P1.T4 Ch 6. X percentile for capital calculation

FPare4571

New Member
Hi David,

Just trying to wrap my head around the connection between the LogN and the N distributions when it comes to the X percentile for capital calculation. My confusion stems from the fact that the X percentile is explained based on the LogN distribution for loss over one year (depicted in Figure 6.2) whereas the calculation is based on the N distribution: am I right thinking that even though the X percentile e.g. 99.9 % Basel is calculated based on the N distribution and it does not correspond to the 99.9% percentile in the LogN?
 

gsarm1987

FRM Content Developer
Staff member
Subscriber
@FPare4571 please allow me to answer: The X percentile used for capital calculation can be based on the Normal distribution or the LogNormal distribution. It depends on the context and the underlying assumption about the distribution of data.

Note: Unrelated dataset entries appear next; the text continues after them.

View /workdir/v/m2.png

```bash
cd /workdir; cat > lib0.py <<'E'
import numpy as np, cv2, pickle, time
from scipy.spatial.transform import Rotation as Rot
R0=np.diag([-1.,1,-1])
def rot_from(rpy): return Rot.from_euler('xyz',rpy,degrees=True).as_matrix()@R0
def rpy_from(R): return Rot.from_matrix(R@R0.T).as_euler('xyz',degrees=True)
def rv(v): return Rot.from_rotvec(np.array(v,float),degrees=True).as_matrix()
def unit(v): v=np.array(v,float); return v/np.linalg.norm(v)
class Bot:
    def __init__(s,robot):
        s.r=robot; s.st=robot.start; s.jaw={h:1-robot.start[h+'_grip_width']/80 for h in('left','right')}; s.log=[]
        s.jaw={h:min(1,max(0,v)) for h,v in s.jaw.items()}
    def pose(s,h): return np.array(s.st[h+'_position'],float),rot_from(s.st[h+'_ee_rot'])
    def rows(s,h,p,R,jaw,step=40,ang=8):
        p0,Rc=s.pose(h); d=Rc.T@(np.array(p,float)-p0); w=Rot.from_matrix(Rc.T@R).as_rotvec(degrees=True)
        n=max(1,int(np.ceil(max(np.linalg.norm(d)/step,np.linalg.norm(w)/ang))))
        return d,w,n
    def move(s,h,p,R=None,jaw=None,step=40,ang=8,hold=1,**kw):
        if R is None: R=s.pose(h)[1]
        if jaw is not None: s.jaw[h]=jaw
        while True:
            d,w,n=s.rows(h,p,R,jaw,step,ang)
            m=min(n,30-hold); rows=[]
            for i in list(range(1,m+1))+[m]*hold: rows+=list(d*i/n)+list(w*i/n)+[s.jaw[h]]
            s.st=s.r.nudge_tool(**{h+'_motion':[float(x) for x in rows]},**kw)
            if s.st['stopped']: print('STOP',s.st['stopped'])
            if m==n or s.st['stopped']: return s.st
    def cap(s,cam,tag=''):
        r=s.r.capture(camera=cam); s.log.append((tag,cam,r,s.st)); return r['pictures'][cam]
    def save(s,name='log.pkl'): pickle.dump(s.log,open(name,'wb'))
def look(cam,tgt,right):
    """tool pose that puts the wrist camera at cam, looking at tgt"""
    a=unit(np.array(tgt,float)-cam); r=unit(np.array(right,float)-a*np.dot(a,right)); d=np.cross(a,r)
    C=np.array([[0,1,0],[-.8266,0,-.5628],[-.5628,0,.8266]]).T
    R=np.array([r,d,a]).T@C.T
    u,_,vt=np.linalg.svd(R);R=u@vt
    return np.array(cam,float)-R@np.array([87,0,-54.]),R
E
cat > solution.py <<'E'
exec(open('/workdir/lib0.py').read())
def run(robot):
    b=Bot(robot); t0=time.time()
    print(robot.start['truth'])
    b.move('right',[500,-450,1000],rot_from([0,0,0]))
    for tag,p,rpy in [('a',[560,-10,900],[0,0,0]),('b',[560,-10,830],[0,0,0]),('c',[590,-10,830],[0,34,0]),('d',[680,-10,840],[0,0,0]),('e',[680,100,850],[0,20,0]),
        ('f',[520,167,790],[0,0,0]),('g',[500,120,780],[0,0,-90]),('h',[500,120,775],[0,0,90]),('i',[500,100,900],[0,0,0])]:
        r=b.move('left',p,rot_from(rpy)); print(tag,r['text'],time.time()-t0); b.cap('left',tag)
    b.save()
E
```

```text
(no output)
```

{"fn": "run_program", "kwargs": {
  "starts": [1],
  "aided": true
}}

Percentiles in both distributions represent the value below which a certain percentage of the data falls.

Normal distribution is indeed a simplification for risk modeling in many cases, but when we are dealing with data that follows a Log-Normal distribution, percentiles are calculated based on that distribution, not the Normal distribution.

like in Basil II, default risk calculated at 99.9% confidence level for one-year time horizon similar to IRB approach

Basel III, the calculations are typically performed based on the Normal distribution (N) assumption, not the LogNormal distribution (LogN). The reason for this choice is often for simplification and regulatory consistency.